Hukukta masumiyet karinesi vardır. Birisinden şikayetçi olduğumuzda o kişi doğrudan mahkemeye çıkartılmaz. Önce savcı soruşturma yapar suç işlediğine dair yeterli kanaat varsa kişi mahkemeye çıkar. Berat etme olasılığı yüksekse savcı kişiyi mahkemeye vermez böylece kişinin masumiyet karinesi ihlal edilmez itibari zedelenmez. Sadece ceza alma olasılığı yüksek olan kişiler mahkemeye gönderilerek kişilerin gereksiz yere mahkemelerde yargılanmasının önüne geçilir. Soruşturma aşaması yani savcılık aşaması zaten gizli olduğu için hiç kimse bu aşamadaki bilgileri dışarı paylaşamaz paylaşıldığında zaten suçtur.

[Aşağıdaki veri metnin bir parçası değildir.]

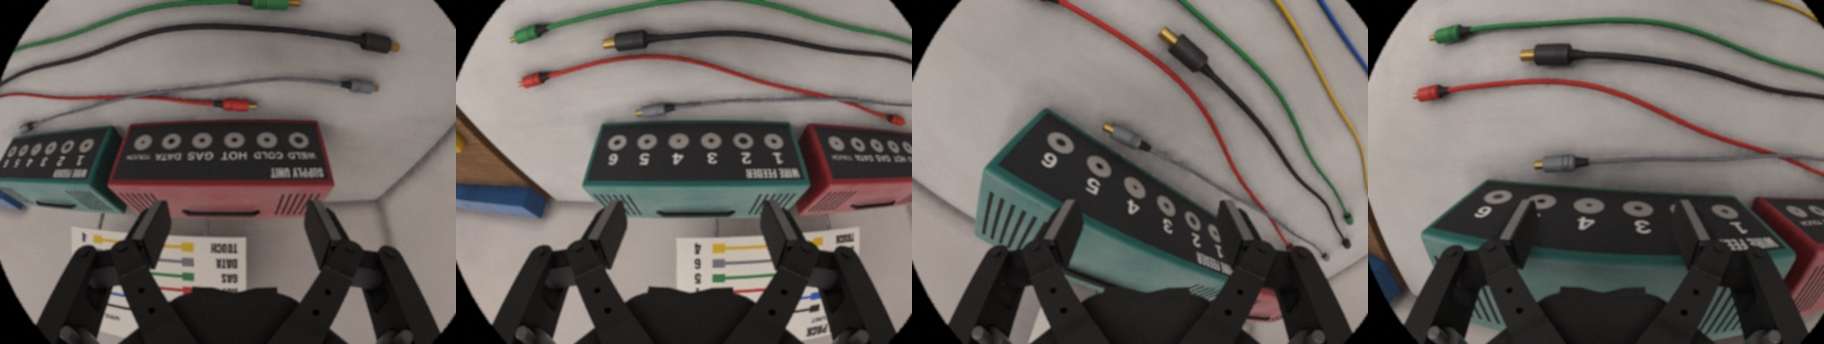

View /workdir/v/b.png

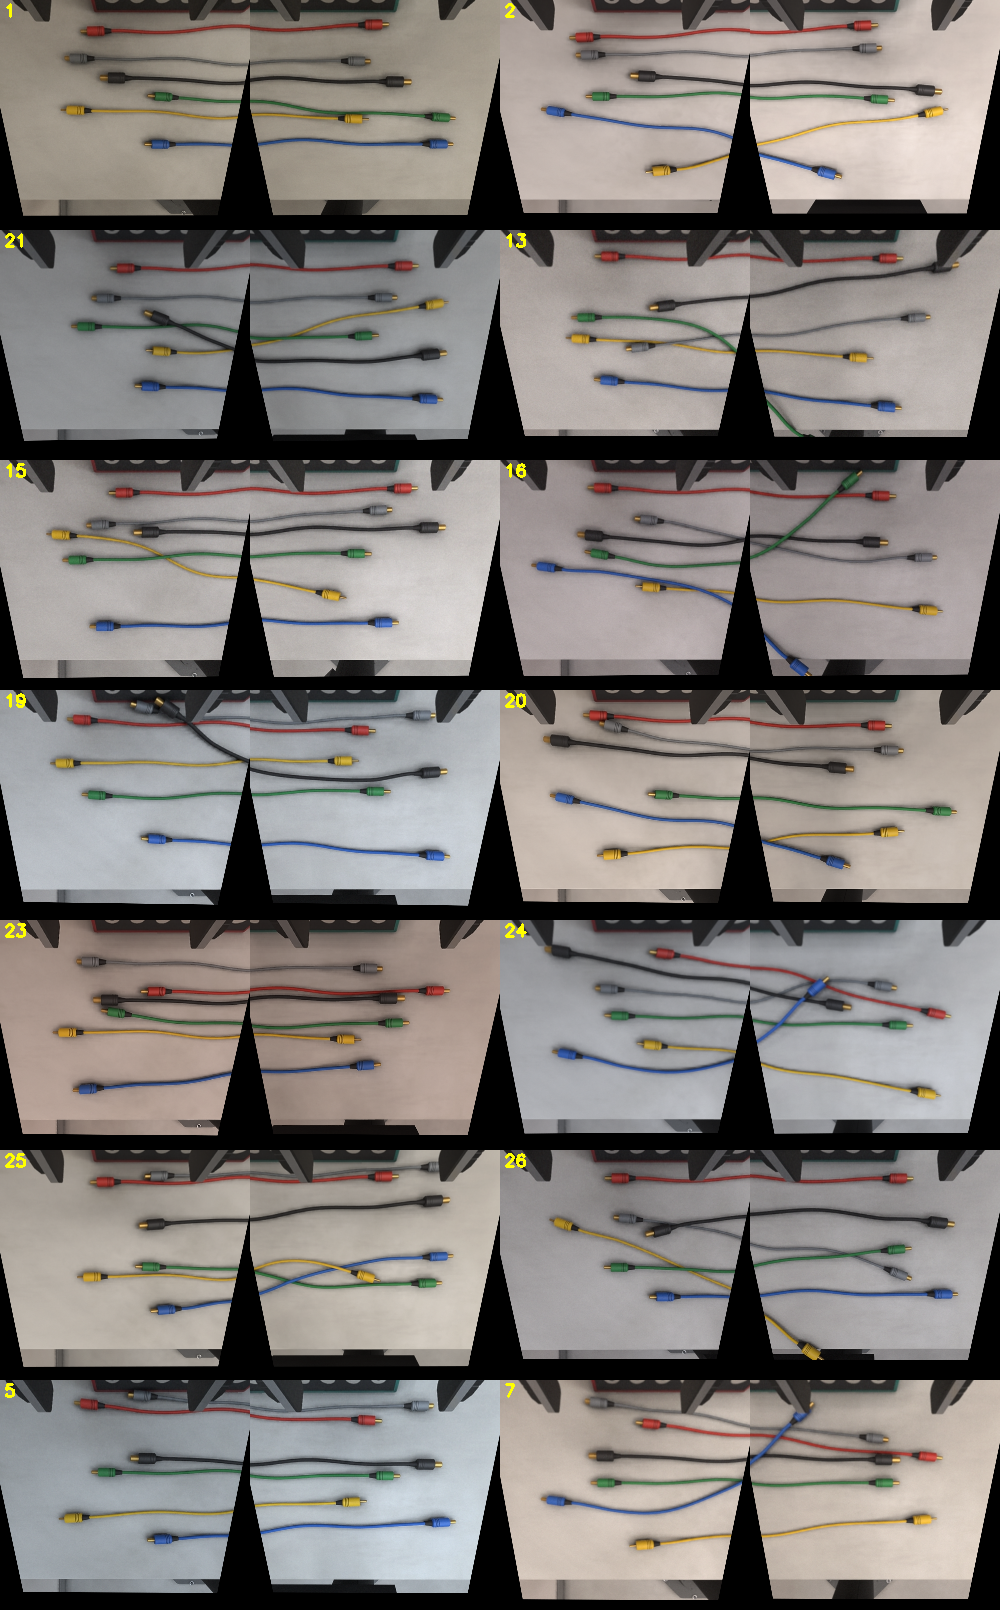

Soruşturma aşaması gizli olduğu için kişinin masumiyet karinesi ihlal edilmez. Ancak hiç savcıdan çıkıp da mahkemeye gittiğinde mahkemeler halka açıktır artık herkes o konu hakkında konuşabilir kişiye şüpheli değil sanık ünvanı verilir. Savcıların iki temel görevi vardır birisi delilleri toplamak ikincisi sadece ceza olasılığı yüksek olan dosyaları mahkemeye intikal ettirmek. Ancak yukarıda da anlattığım gibi savcılar cinsel suçlarda kişinin ceza almayacağını bilse bile yine de dosyayı her türlü ağır ceza mahkemesine gönderip kişinin yargılanmasını sağlıyorlar. Çünkü kadının beyanı özellikle de soruşturma aşamasında doğrudan delil kabul edildiği için kişiyi mahkemeye vermenin önü açılmış oluyor.